Des nébulisations fréquentes, avec addition de quelque fongicide, contribueront à produire des plantules luxuriantes et saines, qu’il faudra repiquer après environ un mois.
Ils peuvent transiter pendant un an par un pot, ou être installés directement en plein soleil, à condition de ne pas manquer d’eau et d’un minimum de protection contre les rigueurs de l’hiver ; durant les deux premières années de leur vie, les banksias sont extrêmement vulnérables.
Le sol doit être meuble et bien drainé. Généralement, il est conseillé de creuser une fosse d’environ un mètre et de la remplir avec un composé sableux contenant beaucoup de tourbe, ce qui augmente, entre autres, l’acidité du sol.

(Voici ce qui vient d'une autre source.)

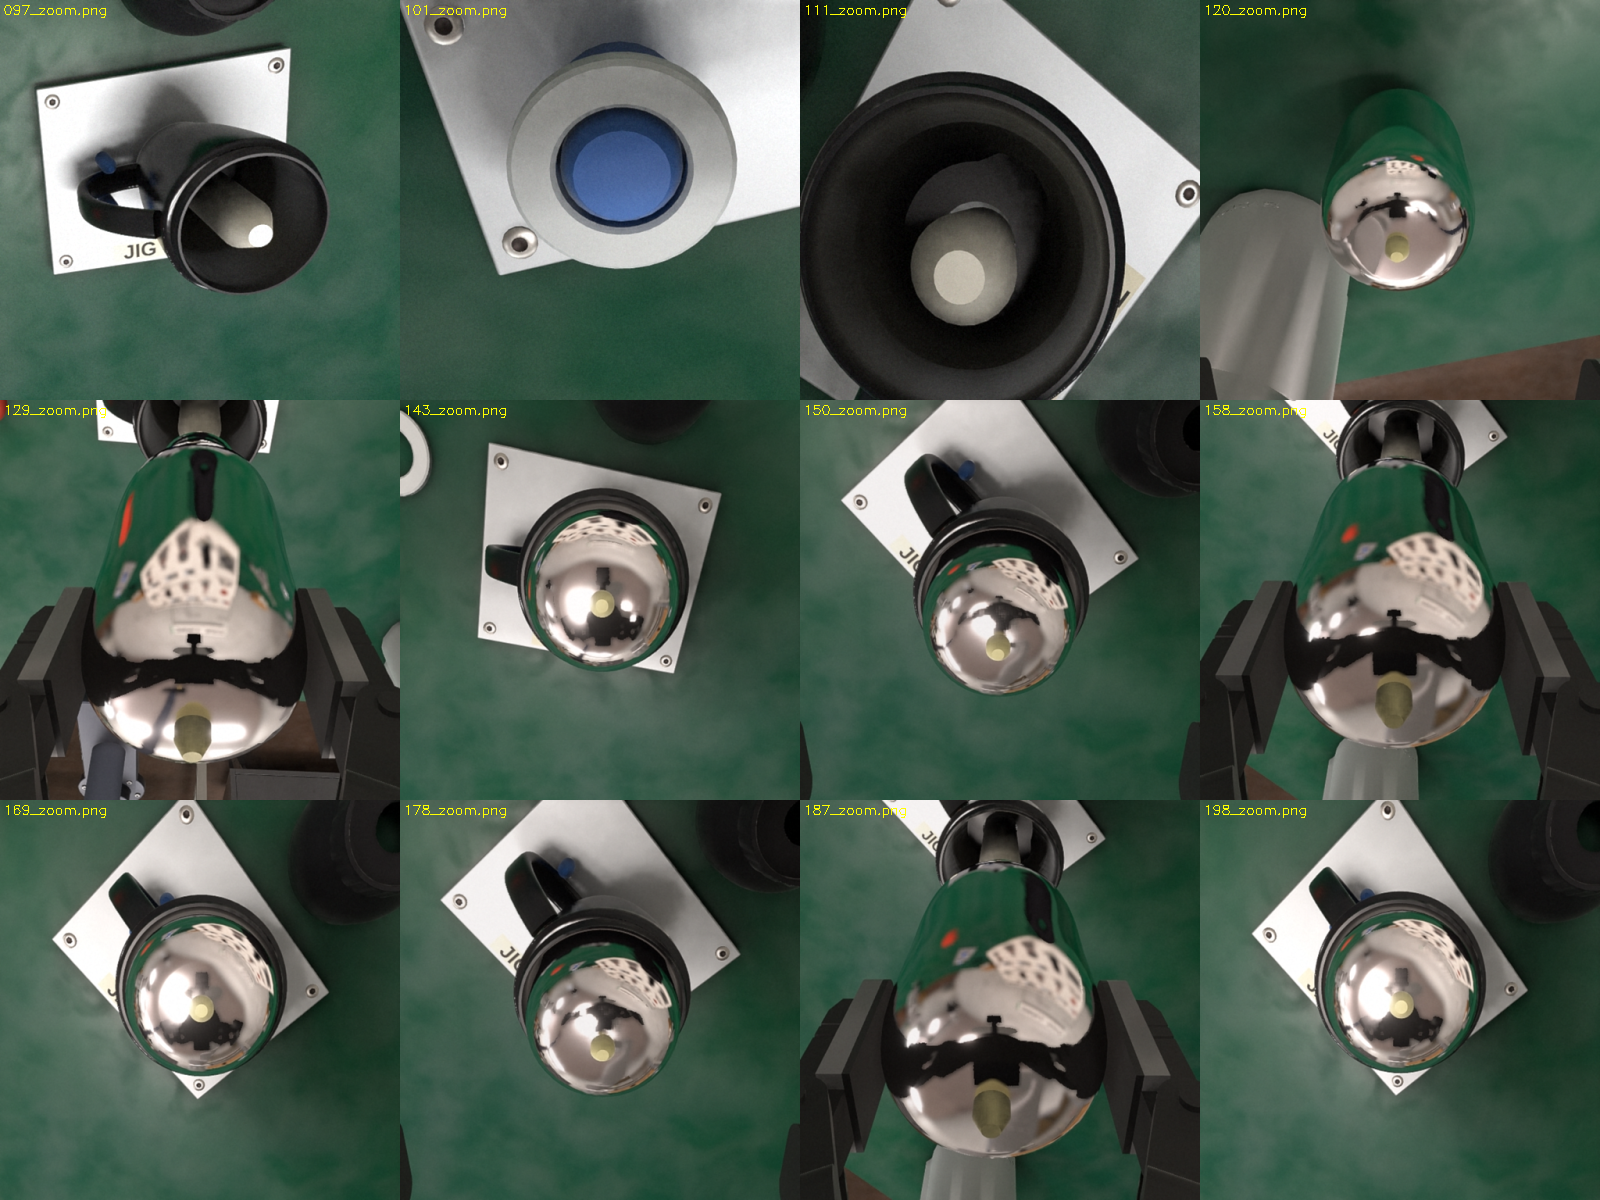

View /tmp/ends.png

Il n’a pas besoin d’être fertile : à l’état sauvage, les banksias vivent dans des sols très pauvres et l’excès d’engrais, quand il ne les tue pas, réduit leur floraison.
Et puis, comme beaucoup de protéacées, ces plantes ne tolèrent pas le phosphore.
La température hivernale critique est de -2 ou -3 °C, mais le plus grand ennemi des banksias est l’humidité. Ils ne tolèrent pas les brouillards, et leurs racines sont très sensibles au Phytophthora cinnamomi, champignon aujourd’hui répandu dans de nombreux pays. Après les pluies hivernales et avant que la température n’augmente, favorisant ainsi son développement, il sera donc bon de traiter le sol avec un fongicide.